An old untended road leads to the beginning of the path to Susita. To get to the path you have two options. From the Golan: Turn right at the Afik junction and drive towards Kfar Haruv on road number 98. 2 km. down the road, another road branches off to the right. This is the top entrance to the untended road leading to Susita. Drive carefully down this road for 4.5 km. until you see a small parking area on your right - with a green Israel Nature and Parks Authority sign in front of it. The path to Susita starts here.
The alternative way to get to the path is to enter the road to Susita from the Sea of Galilee side. The road starts opposite the entrance to the Ein Gev holiday village (not the entrance to the kibbutz). It is marked with a large "Do not enter" sign - so that the Road Works Department will not be sued. Enter at your own peril. Drive for 3.5 km. up the road. Just before you reach the parking area, there is a hairpin turn in the road. At this spot, the road paving has broken up and you need to drive very carefully. Take the outer edge of the road. After another hairpin turn, you will see the Parks Authority sign on your left in front of the little parking area.

Up the Path
The path to Susita is marked in black. It runs along the same ridge followed by the eastern approach way to Susita. The path runs between two fenced mine fields (the mine fields are marked - see photo). Do not deviate from the path.
At the beginning of the path, you are in one of Hippos' two cemeteries. Notice the carved stone graves strewn all around the path. As you walk up the path you will see portions of a basalt stone pipe that brought water via an aqueduct from the springs of Ein Fik, situated in the ravine far off to your right. The path enters Susita through the city's eastern gate.

Touring the Town
Susita is not your regulated tourist site. There are no organized paths, walkways, railings and fences. As you walk down the path from the eastern gate you are actually walking along the Decumanus Maximus - Roman Susita's main road. Near the gate some of the basalt flagstones of this road have been exposed.
About 50 meters from the gate, on your left, is an entrance to a tunnel. This is a covered trench used by the Israeli forces stationed here until 1967 - under the Syrians guns on the Golan. The trench runs through ancient Susita's water system. The tunnel led to Israel's easternmost bunker, which you walked by as you entered the city gate.

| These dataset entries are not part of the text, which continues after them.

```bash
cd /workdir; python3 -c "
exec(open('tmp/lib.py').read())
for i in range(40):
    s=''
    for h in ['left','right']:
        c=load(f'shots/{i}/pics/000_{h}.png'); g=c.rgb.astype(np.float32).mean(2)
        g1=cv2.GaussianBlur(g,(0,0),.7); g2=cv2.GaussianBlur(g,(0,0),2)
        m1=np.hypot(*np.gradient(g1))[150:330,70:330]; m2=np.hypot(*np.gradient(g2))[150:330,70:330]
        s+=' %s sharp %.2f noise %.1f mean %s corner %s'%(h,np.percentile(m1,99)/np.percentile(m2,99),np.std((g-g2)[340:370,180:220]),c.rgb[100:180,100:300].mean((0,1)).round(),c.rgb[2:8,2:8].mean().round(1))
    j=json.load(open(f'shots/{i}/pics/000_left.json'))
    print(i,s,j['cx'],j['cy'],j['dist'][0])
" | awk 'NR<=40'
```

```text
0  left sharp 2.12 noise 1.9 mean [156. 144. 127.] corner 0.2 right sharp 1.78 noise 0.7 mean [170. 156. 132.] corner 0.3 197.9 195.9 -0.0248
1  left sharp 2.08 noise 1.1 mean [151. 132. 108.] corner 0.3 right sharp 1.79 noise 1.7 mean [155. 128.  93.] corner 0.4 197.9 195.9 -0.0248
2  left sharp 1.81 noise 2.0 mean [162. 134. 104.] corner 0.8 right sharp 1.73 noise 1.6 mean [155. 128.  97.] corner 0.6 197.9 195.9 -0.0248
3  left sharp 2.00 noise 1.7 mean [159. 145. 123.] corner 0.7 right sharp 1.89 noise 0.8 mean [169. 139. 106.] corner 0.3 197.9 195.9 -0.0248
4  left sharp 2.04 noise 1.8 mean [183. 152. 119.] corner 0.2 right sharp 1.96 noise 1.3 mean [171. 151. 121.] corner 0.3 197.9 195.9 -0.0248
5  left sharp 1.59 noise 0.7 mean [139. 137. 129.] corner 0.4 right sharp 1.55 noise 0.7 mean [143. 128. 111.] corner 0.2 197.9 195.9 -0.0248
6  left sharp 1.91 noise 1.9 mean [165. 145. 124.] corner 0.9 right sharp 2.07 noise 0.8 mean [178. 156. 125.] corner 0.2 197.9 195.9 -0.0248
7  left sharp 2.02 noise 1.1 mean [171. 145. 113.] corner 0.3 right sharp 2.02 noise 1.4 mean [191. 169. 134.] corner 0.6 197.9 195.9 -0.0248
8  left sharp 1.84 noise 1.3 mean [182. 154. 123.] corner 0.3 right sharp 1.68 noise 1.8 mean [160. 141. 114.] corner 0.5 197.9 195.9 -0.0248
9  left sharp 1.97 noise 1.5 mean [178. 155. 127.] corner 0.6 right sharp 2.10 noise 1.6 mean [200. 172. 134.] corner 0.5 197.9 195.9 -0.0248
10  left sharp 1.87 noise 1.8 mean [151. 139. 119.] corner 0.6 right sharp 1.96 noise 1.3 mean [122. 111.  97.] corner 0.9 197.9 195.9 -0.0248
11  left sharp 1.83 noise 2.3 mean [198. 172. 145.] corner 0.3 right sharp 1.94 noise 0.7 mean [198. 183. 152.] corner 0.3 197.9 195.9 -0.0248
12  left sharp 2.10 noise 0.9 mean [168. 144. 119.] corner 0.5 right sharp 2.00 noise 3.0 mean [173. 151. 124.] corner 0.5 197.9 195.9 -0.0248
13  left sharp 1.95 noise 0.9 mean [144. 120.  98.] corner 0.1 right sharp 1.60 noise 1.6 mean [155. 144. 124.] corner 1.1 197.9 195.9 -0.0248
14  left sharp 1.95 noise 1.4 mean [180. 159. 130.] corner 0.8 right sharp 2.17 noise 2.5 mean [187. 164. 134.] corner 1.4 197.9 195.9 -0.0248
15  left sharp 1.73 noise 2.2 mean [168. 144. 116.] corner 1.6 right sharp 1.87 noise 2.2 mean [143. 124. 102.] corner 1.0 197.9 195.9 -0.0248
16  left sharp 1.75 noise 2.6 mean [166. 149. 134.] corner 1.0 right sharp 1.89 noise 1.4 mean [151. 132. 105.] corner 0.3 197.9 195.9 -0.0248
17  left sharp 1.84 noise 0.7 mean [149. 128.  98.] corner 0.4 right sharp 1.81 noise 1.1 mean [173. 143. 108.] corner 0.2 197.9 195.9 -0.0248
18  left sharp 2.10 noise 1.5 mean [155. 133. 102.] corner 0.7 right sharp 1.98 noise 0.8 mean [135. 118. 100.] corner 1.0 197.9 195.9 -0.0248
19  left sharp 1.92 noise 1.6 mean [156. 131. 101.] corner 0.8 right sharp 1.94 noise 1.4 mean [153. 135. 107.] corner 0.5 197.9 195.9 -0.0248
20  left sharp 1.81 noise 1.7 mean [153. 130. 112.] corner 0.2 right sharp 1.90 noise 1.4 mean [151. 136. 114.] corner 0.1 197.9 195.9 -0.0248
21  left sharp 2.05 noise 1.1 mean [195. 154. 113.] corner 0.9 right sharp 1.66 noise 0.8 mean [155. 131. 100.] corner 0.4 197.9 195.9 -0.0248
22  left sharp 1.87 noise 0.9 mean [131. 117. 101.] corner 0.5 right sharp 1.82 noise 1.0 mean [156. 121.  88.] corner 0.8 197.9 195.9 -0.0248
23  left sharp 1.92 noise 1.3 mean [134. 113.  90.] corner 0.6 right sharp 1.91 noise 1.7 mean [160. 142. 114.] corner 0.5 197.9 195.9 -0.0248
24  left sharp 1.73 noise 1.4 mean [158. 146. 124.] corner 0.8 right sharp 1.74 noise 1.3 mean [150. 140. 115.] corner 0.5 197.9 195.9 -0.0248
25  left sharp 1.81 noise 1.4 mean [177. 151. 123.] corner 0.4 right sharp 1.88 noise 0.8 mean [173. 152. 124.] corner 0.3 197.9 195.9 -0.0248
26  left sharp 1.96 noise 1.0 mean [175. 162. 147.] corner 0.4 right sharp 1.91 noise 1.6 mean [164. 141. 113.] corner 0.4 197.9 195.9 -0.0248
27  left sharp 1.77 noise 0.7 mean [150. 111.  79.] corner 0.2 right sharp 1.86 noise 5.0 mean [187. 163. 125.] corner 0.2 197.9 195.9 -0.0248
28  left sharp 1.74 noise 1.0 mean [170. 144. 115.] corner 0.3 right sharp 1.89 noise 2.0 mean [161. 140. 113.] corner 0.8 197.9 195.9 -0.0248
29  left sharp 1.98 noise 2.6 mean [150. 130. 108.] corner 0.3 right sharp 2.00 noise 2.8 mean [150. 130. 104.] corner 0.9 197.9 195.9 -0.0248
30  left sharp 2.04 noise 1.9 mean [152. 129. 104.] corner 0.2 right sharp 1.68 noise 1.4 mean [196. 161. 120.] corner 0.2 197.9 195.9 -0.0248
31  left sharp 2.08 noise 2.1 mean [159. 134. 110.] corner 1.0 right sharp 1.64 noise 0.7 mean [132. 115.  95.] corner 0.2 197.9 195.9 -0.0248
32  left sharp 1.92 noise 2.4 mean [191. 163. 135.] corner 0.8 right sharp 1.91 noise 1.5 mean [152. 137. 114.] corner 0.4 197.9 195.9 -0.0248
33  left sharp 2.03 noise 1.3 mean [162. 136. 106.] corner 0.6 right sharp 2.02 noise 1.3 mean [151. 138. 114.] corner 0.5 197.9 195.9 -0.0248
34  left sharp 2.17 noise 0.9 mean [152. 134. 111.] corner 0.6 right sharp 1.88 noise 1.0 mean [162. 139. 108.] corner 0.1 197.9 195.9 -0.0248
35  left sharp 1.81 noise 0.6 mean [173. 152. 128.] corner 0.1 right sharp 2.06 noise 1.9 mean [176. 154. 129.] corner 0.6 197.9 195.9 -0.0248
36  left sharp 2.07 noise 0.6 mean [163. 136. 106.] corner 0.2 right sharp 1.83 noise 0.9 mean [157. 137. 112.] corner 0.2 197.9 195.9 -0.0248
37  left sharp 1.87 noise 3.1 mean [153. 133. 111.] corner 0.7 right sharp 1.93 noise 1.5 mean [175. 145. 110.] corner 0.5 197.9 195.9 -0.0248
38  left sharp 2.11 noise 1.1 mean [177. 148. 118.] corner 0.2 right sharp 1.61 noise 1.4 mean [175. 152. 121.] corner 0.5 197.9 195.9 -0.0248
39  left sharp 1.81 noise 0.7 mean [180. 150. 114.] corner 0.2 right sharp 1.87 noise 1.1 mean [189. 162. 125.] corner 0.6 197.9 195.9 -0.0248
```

Just under the bunker, the old border marker between the British Mandate in Palestine and the French Mandate in Syria still stands.

You can now walk through the tunnel to the center of the town, or, if old tunnels are not your thing, continue along the path. Either way you will reach two buildings - to the left and right of the path. These were the headquarters and dining room of the Israeli outpost. Even though they were military installations, great care was taken in order to try and make them fit into the ancient site. From the verandah of the building on the left a panoramic view of the Sea of Galilee opens up. Just in front of the verandah are the remains of Byzantine Susita's cathedral.

The Forum
Follow the path westward, in the general direction of the Sea of Galilee. It is unexcavated, dusty, and full of rocks. But 150 meters along the path you will reach the excavated part of the Decumanus Maximus. Walk west along the Decumanus to the forum. Dozens of granite columns are strewn all around. The ones that haven't been moved are all lying in the same direction as a result of the earthquake (similar to the columns in the cathedral). At the western edge of the forum stand the remains of the Imperial Roman Temple. Just in front of the temple is a huge intact cistern. (The biggest Byzantine cistern ever found. Take care - don't fall in!) To your right, on the northern edge of the forum is a large wall made out of blocks with carved, raised margins. The blocks are laid as headers and benders (one set lengthways, the other set sideways). This kind of construction is typical of the Hellenistic period. The wall is the southern edge of a huge platform on which stood the Greek temple of Hippos. On top of the platform, two large churches were built as soon as Hippos turned Christian. After examining the churches (there are two more further to the east), return to the forum. Now walk to the Roman Temple at the western edge of the forum and locate the unpaved road that leads past the right side of the structure towards the Sea of Galilee.

To the Western Gate
Walk down the road. You are still on the decumanus maximus, a fact easy to discern by the column bases protruding out of the ground (the columns themselves are still buried underneath). As you walk down you will see a large mound on your right. Inside it is Hippos' theater - still waiting to be excavated. 150 meters further down the road, on your left, you will pass an old shed - from the Israeli military days. To you right are the remains of the pulley that used to pull the supply cable car up the mountain. Past the shed, you will reach a fork in the road. Take the left fork and continue for another 50 meters until the road ends. In front of you is yet another church - the one that was thought to be a synagogue. The mosaic on the floor is covered with sand.

Back to the Car
From here you can return to the car the same way that you came up - or cut around the back of the church and walk along the paths in the general direction of the forum (don't do this if you don't have a good sense of direction). You are now walking over the remains of the city - lying in ruin since the earthquake of 749. Walls, stones, doorways, and lintels are strewn all over the place - waiting for the excavator to put them together again.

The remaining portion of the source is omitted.